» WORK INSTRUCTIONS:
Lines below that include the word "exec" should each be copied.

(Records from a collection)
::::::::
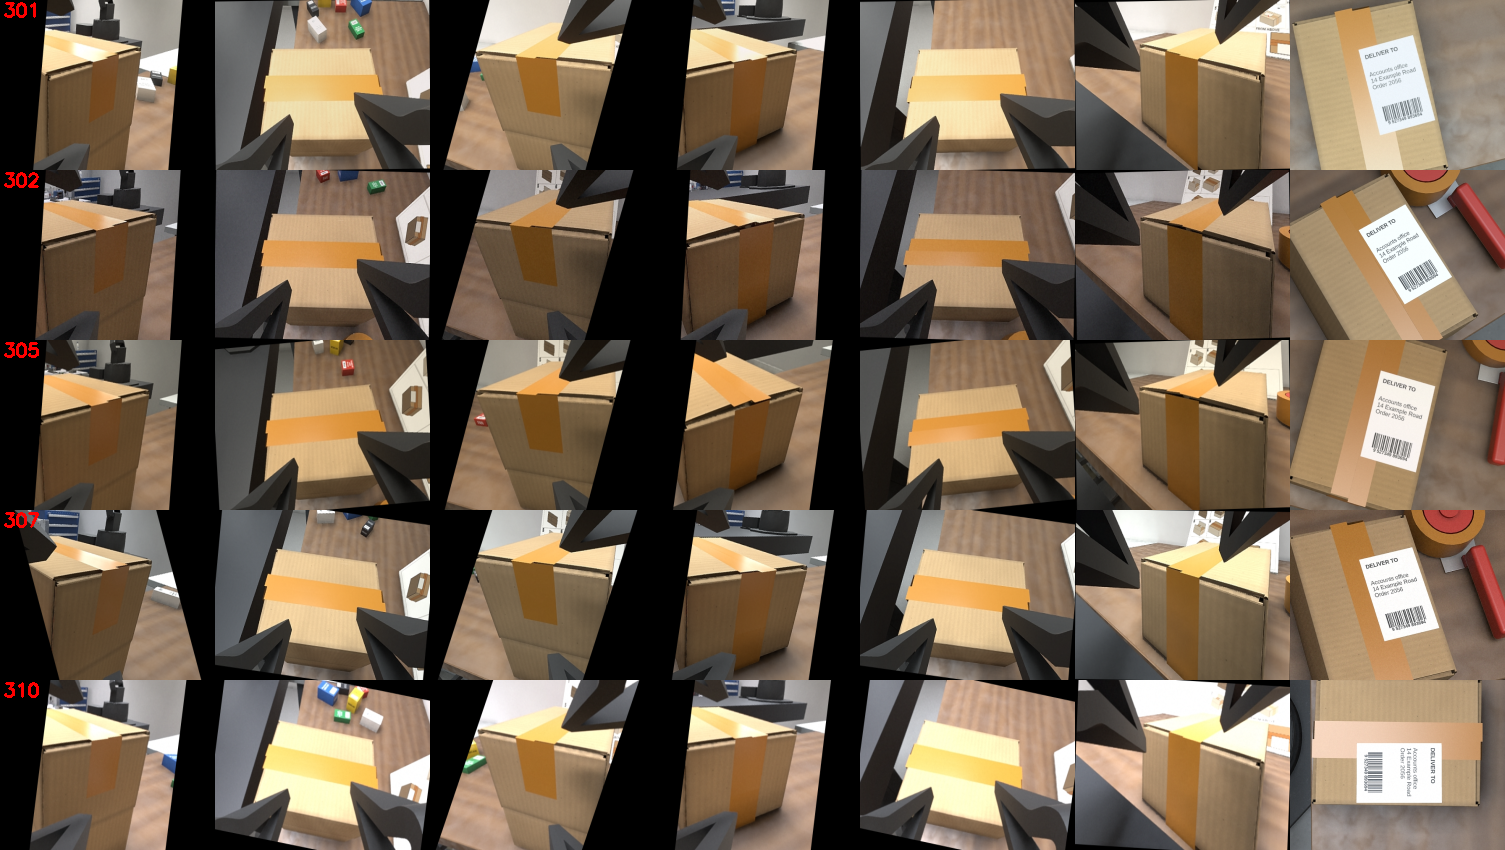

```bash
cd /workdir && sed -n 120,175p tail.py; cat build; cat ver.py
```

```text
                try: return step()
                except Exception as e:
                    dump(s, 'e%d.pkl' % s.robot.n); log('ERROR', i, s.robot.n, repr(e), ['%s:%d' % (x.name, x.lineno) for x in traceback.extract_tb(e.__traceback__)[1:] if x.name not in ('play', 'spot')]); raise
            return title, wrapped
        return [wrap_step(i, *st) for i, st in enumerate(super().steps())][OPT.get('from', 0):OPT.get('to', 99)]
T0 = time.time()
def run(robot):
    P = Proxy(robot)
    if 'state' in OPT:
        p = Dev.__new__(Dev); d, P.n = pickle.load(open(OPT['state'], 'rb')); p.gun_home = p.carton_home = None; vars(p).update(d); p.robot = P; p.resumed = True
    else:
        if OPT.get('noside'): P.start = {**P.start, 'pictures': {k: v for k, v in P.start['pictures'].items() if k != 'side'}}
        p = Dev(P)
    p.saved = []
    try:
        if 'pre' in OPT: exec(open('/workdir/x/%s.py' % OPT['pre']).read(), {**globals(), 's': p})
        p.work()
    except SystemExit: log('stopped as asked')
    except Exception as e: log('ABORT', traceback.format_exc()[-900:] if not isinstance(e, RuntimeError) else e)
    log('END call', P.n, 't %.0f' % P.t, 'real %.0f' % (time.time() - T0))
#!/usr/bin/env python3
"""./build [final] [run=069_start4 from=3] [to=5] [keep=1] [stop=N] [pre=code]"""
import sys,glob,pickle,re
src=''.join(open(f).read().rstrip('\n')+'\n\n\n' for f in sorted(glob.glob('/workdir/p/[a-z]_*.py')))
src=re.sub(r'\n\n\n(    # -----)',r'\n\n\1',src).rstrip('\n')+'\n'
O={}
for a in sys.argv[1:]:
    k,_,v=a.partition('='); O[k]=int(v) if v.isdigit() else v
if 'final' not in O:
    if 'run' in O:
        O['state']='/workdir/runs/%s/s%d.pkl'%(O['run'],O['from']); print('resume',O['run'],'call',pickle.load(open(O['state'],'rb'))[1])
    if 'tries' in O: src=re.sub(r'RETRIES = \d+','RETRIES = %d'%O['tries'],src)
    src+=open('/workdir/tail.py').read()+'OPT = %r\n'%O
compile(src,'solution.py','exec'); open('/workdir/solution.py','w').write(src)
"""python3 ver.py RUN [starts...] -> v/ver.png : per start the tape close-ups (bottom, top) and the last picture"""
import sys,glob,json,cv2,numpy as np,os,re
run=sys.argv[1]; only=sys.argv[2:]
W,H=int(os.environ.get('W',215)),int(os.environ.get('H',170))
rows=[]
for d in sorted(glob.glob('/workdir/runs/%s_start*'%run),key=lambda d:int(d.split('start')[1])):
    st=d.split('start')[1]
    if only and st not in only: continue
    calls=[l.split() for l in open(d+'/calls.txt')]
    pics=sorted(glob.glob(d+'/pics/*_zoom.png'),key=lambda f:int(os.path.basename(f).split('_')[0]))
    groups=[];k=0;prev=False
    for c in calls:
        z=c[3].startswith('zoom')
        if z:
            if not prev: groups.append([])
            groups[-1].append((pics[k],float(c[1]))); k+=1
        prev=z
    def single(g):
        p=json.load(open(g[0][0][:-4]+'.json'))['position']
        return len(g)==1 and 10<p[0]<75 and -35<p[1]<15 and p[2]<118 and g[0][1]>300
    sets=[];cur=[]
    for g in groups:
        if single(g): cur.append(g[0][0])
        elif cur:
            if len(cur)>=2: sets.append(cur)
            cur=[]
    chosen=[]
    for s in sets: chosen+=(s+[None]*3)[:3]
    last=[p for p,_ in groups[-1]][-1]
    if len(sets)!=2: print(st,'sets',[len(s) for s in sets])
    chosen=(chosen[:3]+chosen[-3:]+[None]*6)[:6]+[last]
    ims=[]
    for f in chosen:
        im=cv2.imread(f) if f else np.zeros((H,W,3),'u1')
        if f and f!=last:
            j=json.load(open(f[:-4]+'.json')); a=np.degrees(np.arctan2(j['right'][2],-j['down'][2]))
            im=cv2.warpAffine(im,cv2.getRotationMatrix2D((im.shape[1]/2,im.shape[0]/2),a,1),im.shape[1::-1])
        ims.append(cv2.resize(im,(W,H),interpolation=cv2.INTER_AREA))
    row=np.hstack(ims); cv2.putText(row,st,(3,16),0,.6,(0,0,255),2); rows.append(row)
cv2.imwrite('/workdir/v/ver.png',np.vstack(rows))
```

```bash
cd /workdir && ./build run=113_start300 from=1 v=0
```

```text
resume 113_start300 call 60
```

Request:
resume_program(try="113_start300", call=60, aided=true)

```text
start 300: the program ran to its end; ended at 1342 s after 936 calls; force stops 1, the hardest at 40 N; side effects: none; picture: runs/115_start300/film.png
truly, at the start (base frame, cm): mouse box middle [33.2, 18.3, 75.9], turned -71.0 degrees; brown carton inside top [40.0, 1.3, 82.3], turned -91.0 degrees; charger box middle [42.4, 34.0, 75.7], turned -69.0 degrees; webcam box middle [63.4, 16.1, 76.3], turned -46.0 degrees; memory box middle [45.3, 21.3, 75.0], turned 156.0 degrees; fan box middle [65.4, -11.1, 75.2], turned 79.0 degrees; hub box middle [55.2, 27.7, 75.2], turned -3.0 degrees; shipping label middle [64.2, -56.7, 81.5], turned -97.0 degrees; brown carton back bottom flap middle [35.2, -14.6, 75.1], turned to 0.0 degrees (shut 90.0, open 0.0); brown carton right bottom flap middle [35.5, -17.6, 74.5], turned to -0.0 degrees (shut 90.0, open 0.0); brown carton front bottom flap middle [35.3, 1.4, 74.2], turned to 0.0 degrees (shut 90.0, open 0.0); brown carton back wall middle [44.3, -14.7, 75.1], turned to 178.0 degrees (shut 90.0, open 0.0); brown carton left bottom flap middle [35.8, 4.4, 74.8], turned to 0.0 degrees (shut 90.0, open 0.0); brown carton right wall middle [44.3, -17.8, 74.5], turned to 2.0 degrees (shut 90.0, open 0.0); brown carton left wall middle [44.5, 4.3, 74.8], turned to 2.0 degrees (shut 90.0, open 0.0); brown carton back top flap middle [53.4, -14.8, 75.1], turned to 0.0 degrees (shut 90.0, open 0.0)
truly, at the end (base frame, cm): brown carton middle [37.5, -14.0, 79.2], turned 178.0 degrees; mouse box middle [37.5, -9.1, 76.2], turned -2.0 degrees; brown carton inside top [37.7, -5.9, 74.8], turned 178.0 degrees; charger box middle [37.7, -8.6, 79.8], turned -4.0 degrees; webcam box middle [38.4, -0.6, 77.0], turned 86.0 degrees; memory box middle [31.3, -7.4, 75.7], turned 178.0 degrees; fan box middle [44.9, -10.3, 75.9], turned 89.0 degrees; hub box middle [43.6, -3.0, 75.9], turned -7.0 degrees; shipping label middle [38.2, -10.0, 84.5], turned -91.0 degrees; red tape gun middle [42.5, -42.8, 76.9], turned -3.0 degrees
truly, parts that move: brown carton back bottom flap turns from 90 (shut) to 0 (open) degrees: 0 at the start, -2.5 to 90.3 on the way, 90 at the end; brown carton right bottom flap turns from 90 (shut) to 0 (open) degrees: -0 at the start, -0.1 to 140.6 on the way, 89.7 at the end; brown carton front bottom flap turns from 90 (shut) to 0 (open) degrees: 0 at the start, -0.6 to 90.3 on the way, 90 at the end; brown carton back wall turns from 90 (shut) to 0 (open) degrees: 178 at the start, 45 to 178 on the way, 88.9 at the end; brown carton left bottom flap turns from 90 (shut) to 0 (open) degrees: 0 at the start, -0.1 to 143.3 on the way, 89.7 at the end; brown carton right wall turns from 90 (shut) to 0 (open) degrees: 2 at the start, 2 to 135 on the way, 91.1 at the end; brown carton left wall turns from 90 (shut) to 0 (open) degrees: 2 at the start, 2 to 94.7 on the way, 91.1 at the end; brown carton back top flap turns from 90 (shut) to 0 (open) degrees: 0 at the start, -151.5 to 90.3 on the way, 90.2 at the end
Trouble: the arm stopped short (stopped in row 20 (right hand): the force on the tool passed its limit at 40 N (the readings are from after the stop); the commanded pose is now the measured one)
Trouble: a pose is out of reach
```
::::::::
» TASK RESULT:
        if 'pre' in OPT: exec(open('/workdir/x/%s.py' % OPT['pre']).read(), {**globals(), 's': p})
compile(src,'solution.py','exec'); open('/workdir/solution.py','w').write(src)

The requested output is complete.